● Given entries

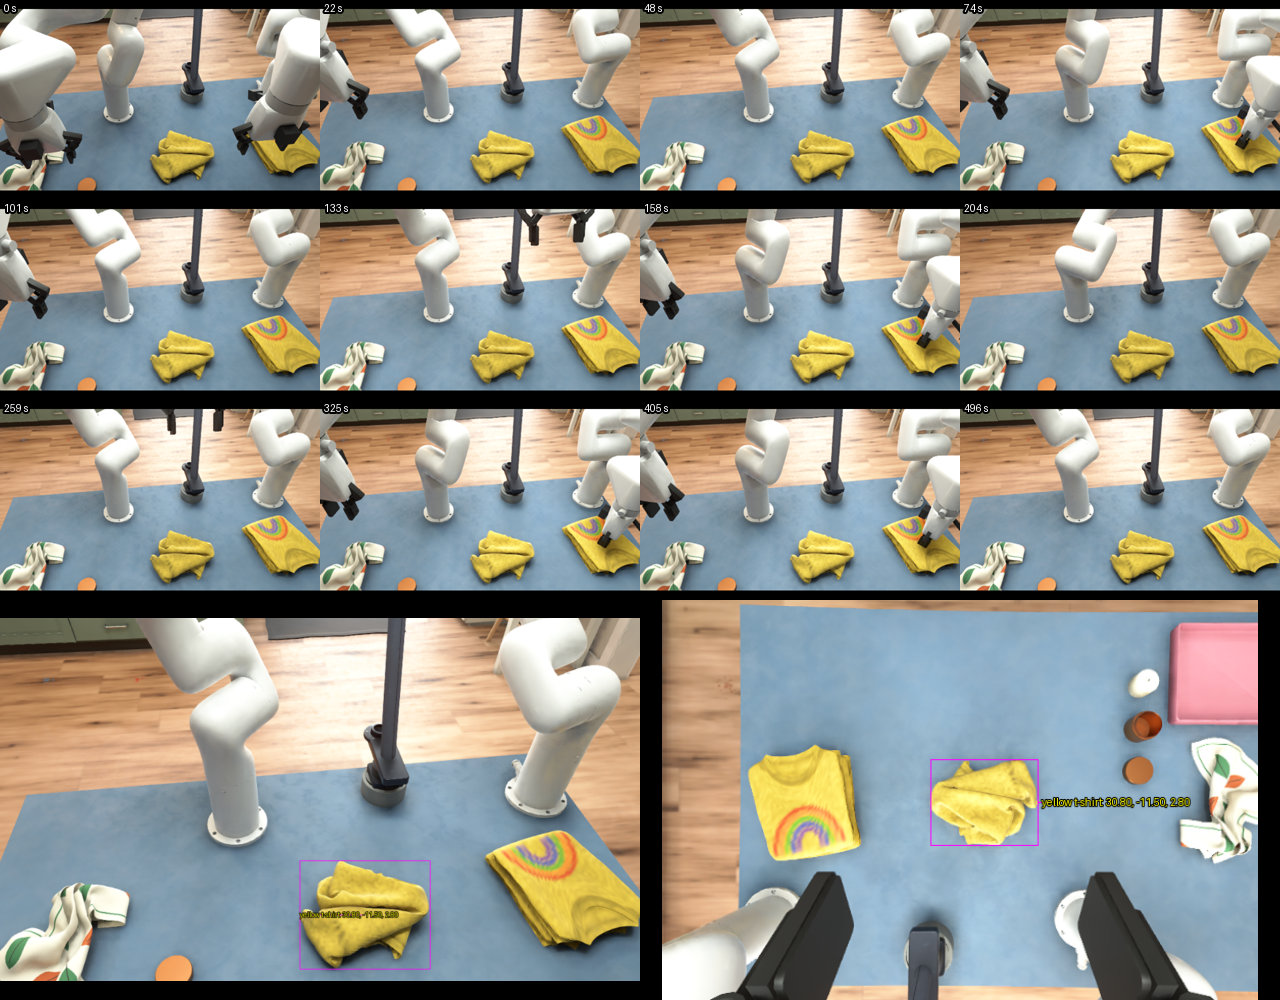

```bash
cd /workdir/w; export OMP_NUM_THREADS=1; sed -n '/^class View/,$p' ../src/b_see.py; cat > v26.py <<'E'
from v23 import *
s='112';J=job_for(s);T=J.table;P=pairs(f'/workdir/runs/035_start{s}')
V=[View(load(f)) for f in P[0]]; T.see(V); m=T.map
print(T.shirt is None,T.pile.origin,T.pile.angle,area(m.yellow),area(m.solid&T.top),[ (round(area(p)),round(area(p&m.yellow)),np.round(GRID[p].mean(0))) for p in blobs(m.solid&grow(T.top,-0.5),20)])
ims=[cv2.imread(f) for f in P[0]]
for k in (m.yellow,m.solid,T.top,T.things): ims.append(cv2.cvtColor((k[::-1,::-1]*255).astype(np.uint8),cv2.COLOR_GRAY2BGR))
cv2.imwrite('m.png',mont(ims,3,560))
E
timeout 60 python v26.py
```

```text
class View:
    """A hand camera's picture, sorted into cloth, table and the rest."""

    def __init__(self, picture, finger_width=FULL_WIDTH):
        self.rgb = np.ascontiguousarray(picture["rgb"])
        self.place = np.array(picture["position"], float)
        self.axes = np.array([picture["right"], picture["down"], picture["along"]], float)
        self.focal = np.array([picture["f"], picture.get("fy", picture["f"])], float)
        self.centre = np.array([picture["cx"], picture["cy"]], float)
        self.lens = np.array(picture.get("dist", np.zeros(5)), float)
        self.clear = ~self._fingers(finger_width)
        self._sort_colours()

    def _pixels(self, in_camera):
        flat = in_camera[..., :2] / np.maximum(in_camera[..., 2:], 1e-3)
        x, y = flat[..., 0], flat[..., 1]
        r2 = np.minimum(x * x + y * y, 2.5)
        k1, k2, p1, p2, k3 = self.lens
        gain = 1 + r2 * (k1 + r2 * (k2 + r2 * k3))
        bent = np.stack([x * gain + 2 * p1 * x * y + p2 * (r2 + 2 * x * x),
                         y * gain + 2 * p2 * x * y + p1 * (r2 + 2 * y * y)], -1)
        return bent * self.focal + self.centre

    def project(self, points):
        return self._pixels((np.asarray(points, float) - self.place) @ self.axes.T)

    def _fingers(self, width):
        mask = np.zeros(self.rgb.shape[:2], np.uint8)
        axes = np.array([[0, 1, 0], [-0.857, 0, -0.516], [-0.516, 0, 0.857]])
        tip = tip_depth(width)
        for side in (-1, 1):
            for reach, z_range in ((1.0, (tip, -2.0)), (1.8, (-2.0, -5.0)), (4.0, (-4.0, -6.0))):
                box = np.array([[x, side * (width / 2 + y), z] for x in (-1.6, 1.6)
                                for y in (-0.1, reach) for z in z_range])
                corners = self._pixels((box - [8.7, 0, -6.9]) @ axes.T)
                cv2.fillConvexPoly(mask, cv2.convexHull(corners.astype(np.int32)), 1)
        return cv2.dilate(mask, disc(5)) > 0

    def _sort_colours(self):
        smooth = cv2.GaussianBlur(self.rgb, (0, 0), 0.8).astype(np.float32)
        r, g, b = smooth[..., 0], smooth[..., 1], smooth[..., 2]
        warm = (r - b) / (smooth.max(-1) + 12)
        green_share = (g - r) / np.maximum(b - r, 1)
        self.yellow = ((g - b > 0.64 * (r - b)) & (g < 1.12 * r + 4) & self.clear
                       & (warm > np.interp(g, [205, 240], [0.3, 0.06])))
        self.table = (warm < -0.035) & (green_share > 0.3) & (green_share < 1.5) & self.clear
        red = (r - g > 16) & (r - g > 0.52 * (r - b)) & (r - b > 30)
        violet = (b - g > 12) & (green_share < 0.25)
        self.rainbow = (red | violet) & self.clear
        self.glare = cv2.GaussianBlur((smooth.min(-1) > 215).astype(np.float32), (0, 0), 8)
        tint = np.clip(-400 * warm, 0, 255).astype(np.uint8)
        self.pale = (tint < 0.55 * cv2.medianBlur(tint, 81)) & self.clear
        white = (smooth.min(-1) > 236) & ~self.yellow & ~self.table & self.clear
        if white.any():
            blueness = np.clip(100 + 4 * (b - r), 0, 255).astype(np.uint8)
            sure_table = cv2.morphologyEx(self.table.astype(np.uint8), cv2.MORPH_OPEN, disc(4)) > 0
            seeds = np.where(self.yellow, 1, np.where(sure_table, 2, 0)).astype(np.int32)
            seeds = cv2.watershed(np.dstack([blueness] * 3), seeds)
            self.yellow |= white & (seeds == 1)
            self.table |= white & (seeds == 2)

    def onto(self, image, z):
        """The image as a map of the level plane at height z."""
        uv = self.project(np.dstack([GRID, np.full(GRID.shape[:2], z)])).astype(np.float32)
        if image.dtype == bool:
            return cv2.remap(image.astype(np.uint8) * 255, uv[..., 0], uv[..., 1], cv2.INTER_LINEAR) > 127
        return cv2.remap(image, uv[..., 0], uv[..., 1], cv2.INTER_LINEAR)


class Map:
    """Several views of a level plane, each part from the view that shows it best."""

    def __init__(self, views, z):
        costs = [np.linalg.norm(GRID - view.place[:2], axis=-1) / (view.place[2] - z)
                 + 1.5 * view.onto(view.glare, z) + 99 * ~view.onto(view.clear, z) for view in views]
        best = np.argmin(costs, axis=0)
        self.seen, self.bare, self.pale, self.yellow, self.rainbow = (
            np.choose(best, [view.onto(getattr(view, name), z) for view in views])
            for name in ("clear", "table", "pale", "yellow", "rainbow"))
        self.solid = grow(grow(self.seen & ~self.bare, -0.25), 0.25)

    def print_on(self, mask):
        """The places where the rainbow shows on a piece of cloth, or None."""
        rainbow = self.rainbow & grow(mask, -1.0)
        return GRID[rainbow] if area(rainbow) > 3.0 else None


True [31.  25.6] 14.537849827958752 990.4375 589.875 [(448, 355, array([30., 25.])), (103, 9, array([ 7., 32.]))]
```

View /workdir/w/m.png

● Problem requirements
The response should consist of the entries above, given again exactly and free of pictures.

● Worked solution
```bash
cd /workdir/w; export OMP_NUM_THREADS=1; sed -n '/^class View/,$p' ../src/b_see.py; cat > v26.py <<'E'
from v23 import *
s='112';J=job_for(s);T=J.table;P=pairs(f'/workdir/runs/035_start{s}')
V=[View(load(f)) for f in P[0]]; T.see(V); m=T.map
print(T.shirt is None,T.pile.origin,T.pile.angle,area(m.yellow),area(m.solid&T.top),[ (round(area(p)),round(area(p&m.yellow)),np.round(GRID[p].mean(0))) for p in blobs(m.solid&grow(T.top,-0.5),20)])
ims=[cv2.imread(f) for f in P[0]]
for k in (m.yellow,m.solid,T.top,T.things): ims.append(cv2.cvtColor((k[::-1,::-1]*255).astype(np.uint8),cv2.COLOR_GRAY2BGR))
cv2.imwrite('m.png',mont(ims,3,560))
E
timeout 60 python v26.py
```

```text
class View:
    """A hand camera's picture, sorted into cloth, table and the rest."""

    def __init__(self, picture, finger_width=FULL_WIDTH):
        self.rgb = np.ascontiguousarray(picture["rgb"])
        self.place = np.array(picture["position"], float)
        self.axes = np.array([picture["right"], picture["down"], picture["along"]], float)
        self.focal = np.array([picture["f"], picture.get("fy", picture["f"])], float)
        self.centre = np.array([picture["cx"], picture["cy"]], float)
        self.lens = np.array(picture.get("dist", np.zeros(5)), float)
        self.clear = ~self._fingers(finger_width)
        self._sort_colours()

    def _pixels(self, in_camera):
        flat = in_camera[..., :2] / np.maximum(in_camera[..., 2:], 1e-3)
        x, y = flat[..., 0], flat[..., 1]
        r2 = np.minimum(x * x + y * y, 2.5)
        k1, k2, p1, p2, k3 = self.lens
        gain = 1 + r2 * (k1 + r2 * (k2 + r2 * k3))
        bent = np.stack([x * gain + 2 * p1 * x * y + p2 * (r2 + 2 * x * x),
                         y * gain + 2 * p2 * x * y + p1 * (r2 + 2 * y * y)], -1)
        return bent * self.focal + self.centre

    def project(self, points):
        return self._pixels((np.asarray(points, float) - self.place) @ self.axes.T)

    def _fingers(self, width):
        mask = np.zeros(self.rgb.shape[:2], np.uint8)
        axes = np.array([[0, 1, 0], [-0.857, 0, -0.516], [-0.516, 0, 0.857]])
        tip = tip_depth(width)
        for side in (-1, 1):
            for reach, z_range in ((1.0, (tip, -2.0)), (1.8, (-2.0, -5.0)), (4.0, (-4.0, -6.0))):
                box = np.array([[x, side * (width / 2 + y), z] for x in (-1.6, 1.6)
                                for y in (-0.1, reach) for z in z_range])
                corners = self._pixels((box - [8.7, 0, -6.9]) @ axes.T)
                cv2.fillConvexPoly(mask, cv2.convexHull(corners.astype(np.int32)), 1)
        return cv2.dilate(mask, disc(5)) > 0

    def _sort_colours(self):
        smooth = cv2.GaussianBlur(self.rgb, (0, 0), 0.8).astype(np.float32)
        r, g, b = smooth[..., 0], smooth[..., 1], smooth[..., 2]
        warm = (r - b) / (smooth.max(-1) + 12)
        green_share = (g - r) / np.maximum(b - r, 1)
        self.yellow = ((g - b > 0.64 * (r - b)) & (g < 1.12 * r + 4) & self.clear
                       & (warm > np.interp(g, [205, 240], [0.3, 0.06])))
        self.table = (warm < -0.035) & (green_share > 0.3) & (green_share < 1.5) & self.clear
        red = (r - g > 16) & (r - g > 0.52 * (r - b)) & (r - b > 30)
        violet = (b - g > 12) & (green_share < 0.25)
        self.rainbow = (red | violet) & self.clear
        self.glare = cv2.GaussianBlur((smooth.min(-1) > 215).astype(np.float32), (0, 0), 8)
        tint = np.clip(-400 * warm, 0, 255).astype(np.uint8)
        self.pale = (tint < 0.55 * cv2.medianBlur(tint, 81)) & self.clear
        white = (smooth.min(-1) > 236) & ~self.yellow & ~self.table & self.clear
        if white.any():
            blueness = np.clip(100 + 4 * (b - r), 0, 255).astype(np.uint8)
            sure_table = cv2.morphologyEx(self.table.astype(np.uint8), cv2.MORPH_OPEN, disc(4)) > 0
            seeds = np.where(self.yellow, 1, np.where(sure_table, 2, 0)).astype(np.int32)
            seeds = cv2.watershed(np.dstack([blueness] * 3), seeds)
            self.yellow |= white & (seeds == 1)
            self.table |= white & (seeds == 2)

    def onto(self, image, z):
        """The image as a map of the level plane at height z."""
        uv = self.project(np.dstack([GRID, np.full(GRID.shape[:2], z)])).astype(np.float32)
        if image.dtype == bool:
            return cv2.remap(image.astype(np.uint8) * 255, uv[..., 0], uv[..., 1], cv2.INTER_LINEAR) > 127
        return cv2.remap(image, uv[..., 0], uv[..., 1], cv2.INTER_LINEAR)


class Map:
    """Several views of a level plane, each part from the view that shows it best."""

    def __init__(self, views, z):
        costs = [np.linalg.norm(GRID - view.place[:2], axis=-1) / (view.place[2] - z)
                 + 1.5 * view.onto(view.glare, z) + 99 * ~view.onto(view.clear, z) for view in views]
        best = np.argmin(costs, axis=0)
        self.seen, self.bare, self.pale, self.yellow, self.rainbow = (
            np.choose(best, [view.onto(getattr(view, name), z) for view in views])
            for name in ("clear", "table", "pale", "yellow", "rainbow"))
        self.solid = grow(grow(self.seen & ~self.bare, -0.25), 0.25)

    def print_on(self, mask):
        """The places where the rainbow shows on a piece of cloth, or None."""
        rainbow = self.rainbow & grow(mask, -1.0)
        return GRID[rainbow] if area(rainbow) > 3.0 else None


True [31.  25.6] 14.537849827958752 990.4375 589.875 [(448, 355, array([30., 25.])), (103, 9, array([ 7., 32.]))]
```

View /workdir/w/m.png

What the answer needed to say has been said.